Equally important is the need to connect people across industries and across continents, to collaborate on solving the world’s biggest problems. No individual, no matter how educated they are, will be successful alone – collaborative, innovative thinking and partnerships are key to achieving our collective full potential. Industry has not just an opportunity, but also an obligation, to tackle the world’s greatest challenges. If we approach global hunger, access to clean water or reskilling our workforce as we would any other business challenge – and do so collectively – there’s no limit to what we can accomplish.

These partnerships are necessary now more than ever, as many are looking to create virtual walls to prevent the free flow of information. Cross-border data flows now generate more economic value than traditional flows of traded goods – as McKinsey estimates, total cross-border internet traffic increased 18-fold from 2005 to 2012, and data flows accounted for $2.8 trillion of global GDP in 2014. But there is an increasing tendency to control the flow, as government policies and commercial practices are combining to hold back a true, open internet. Experts across stakeholder groups in government, business and research should come together to create a community of shared beliefs to advance the free flow of information that is fundamental to growth and innovation.

Extend innovation to everyone

For innovation to thrive, we must also ensure that its benefits extend to everyone. That work is already well under way – for instance, those living in villages in India can now receive visits from a medical specialist to address critical health issues that might have gone unaddressed. Cisco has also worked to respond to the refugee crisis in the Middle East and Europe, by donating equipment to establish Wi-Fi hotspots and connectivity for refugees on the move and in camps; providing volunteer time and in-kind technical support through our Tactical Operations and Disaster Incident Response teams; and awarding cash grants to strategic non-profit partners to provide internet-based information and coordination services to refugees and NGOs on the ground.
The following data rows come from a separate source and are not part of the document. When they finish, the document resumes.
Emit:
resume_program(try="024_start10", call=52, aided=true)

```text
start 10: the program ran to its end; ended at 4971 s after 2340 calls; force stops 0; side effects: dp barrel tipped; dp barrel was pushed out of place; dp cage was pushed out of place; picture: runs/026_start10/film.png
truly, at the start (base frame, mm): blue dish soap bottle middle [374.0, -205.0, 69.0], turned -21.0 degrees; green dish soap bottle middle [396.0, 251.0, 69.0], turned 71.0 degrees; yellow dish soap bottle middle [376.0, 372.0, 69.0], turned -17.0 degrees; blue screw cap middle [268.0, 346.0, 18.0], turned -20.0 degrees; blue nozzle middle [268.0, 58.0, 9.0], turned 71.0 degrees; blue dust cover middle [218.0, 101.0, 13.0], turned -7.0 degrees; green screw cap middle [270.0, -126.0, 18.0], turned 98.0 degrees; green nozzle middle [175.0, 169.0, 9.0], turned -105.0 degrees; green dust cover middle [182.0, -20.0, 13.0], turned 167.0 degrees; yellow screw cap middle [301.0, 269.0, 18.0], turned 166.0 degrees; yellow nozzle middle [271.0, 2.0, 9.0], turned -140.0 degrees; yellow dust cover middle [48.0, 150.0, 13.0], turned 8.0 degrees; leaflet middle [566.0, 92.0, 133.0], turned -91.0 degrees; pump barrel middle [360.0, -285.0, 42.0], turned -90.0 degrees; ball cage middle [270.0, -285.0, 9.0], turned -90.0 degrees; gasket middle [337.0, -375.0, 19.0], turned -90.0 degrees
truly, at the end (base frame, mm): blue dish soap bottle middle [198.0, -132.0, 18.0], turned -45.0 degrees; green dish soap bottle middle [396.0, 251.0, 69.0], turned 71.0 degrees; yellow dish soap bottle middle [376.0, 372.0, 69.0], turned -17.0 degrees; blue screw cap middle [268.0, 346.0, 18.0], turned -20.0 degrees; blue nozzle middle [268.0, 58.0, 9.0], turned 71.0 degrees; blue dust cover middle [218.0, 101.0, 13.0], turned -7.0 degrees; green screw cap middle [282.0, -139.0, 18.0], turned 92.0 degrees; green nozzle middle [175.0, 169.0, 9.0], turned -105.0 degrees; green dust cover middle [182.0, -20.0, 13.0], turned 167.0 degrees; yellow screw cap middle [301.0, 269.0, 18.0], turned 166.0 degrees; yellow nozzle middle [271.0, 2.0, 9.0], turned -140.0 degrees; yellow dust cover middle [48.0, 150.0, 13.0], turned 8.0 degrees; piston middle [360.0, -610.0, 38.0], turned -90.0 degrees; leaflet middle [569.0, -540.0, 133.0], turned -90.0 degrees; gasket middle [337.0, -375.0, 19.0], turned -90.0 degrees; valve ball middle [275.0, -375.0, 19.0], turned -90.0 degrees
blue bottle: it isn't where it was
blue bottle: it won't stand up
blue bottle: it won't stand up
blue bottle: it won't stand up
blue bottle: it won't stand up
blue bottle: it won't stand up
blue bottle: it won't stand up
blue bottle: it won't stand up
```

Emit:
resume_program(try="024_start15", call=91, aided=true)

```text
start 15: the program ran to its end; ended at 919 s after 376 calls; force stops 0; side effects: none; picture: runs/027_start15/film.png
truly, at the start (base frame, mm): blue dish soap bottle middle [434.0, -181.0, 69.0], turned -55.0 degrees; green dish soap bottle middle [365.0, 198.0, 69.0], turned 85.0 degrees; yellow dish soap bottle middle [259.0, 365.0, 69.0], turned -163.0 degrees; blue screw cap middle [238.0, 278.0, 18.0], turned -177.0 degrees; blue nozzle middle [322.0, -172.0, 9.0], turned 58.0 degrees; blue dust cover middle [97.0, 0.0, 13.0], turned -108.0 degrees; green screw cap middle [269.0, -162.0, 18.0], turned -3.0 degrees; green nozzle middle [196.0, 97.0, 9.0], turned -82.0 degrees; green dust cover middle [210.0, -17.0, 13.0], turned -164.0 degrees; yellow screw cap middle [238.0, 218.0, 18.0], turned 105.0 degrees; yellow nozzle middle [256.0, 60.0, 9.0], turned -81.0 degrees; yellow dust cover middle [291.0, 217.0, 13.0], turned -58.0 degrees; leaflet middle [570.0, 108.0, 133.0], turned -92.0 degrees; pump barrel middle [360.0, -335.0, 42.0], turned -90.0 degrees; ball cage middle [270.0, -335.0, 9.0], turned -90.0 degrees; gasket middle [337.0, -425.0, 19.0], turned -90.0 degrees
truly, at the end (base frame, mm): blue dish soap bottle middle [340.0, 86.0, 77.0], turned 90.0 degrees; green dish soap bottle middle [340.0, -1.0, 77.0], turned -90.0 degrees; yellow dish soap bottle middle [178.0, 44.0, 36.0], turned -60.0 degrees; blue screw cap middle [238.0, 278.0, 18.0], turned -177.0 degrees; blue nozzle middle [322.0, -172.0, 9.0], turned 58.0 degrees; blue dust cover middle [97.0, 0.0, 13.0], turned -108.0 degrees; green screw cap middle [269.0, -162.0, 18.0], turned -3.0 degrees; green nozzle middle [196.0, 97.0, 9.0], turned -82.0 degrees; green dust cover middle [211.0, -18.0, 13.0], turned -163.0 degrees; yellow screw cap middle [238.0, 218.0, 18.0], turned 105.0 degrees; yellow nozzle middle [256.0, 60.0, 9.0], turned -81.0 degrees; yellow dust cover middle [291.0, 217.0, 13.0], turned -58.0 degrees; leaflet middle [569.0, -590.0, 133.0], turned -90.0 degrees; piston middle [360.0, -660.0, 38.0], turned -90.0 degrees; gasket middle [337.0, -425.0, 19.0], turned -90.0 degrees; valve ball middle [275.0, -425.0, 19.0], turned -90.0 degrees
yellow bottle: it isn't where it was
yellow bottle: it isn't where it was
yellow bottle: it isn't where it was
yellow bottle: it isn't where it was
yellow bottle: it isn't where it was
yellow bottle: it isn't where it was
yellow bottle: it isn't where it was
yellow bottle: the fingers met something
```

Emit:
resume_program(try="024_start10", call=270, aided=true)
This unique application of technology not only helps others, but can also drive business value that extends across borders and regions.

Technology and innovation hold great promise to drive growth, address fundamental issues that affect many, and help people all around the world prosper. But those possibilities can only be achieved through a commitment to discovery.

I ask business and government leaders around the world to commit to building a curious world that embraces innovation like never before. Real progress can only come when we have a workforce that’s prepared to lead us into the future, and meaningful partnerships focused on global impact that extends to each individual. The technology itself is here and ready to drive change. We now just need to commit and move with conviction.